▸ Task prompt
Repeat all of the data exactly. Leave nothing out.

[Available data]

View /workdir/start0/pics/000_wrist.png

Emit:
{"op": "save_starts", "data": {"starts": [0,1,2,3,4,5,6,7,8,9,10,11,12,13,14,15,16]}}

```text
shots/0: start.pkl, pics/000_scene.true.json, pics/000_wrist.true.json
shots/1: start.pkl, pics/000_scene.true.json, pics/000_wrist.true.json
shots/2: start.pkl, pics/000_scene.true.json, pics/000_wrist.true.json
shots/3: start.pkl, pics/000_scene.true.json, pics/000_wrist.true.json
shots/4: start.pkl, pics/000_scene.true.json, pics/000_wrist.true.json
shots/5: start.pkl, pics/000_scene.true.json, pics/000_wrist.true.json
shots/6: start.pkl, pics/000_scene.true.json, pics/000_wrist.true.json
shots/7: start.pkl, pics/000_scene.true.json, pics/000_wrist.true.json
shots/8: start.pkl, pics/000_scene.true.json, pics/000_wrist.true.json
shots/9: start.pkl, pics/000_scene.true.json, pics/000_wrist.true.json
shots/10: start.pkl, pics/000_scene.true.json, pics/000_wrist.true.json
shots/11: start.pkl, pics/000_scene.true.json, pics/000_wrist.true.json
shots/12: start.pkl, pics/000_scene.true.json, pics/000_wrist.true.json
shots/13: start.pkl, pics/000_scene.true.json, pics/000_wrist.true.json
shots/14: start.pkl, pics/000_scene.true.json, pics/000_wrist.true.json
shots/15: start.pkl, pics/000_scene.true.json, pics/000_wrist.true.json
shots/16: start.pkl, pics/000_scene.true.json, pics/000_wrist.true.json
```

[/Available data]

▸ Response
View /workdir/start0/pics/000_wrist.png

Emit:
{"op": "save_starts", "data": {"starts": [0,1,2,3,4,5,6,7,8,9,10,11,12,13,14,15,16]}}

```text
shots/0: start.pkl, pics/000_scene.true.json, pics/000_wrist.true.json
shots/1: start.pkl, pics/000_scene.true.json, pics/000_wrist.true.json
shots/2: start.pkl, pics/000_scene.true.json, pics/000_wrist.true.json
shots/3: start.pkl, pics/000_scene.true.json, pics/000_wrist.true.json
shots/4: start.pkl, pics/000_scene.true.json, pics/000_wrist.true.json
shots/5: start.pkl, pics/000_scene.true.json, pics/000_wrist.true.json
shots/6: start.pkl, pics/000_scene.true.json, pics/000_wrist.true.json
shots/7: start.pkl, pics/000_scene.true.json, pics/000_wrist.true.json
shots/8: start.pkl, pics/000_scene.true.json, pics/000_wrist.true.json
shots/9: start.pkl, pics/000_scene.true.json, pics/000_wrist.true.json
shots/10: start.pkl, pics/000_scene.true.json, pics/000_wrist.true.json
shots/11: start.pkl, pics/000_scene.true.json, pics/000_wrist.true.json
shots/12: start.pkl, pics/000_scene.true.json, pics/000_wrist.true.json
shots/13: start.pkl, pics/000_scene.true.json, pics/000_wrist.true.json
shots/14: start.pkl, pics/000_scene.true.json, pics/000_wrist.true.json
shots/15: start.pkl, pics/000_scene.true.json, pics/000_wrist.true.json
shots/16: start.pkl, pics/000_scene.true.json, pics/000_wrist.true.json
```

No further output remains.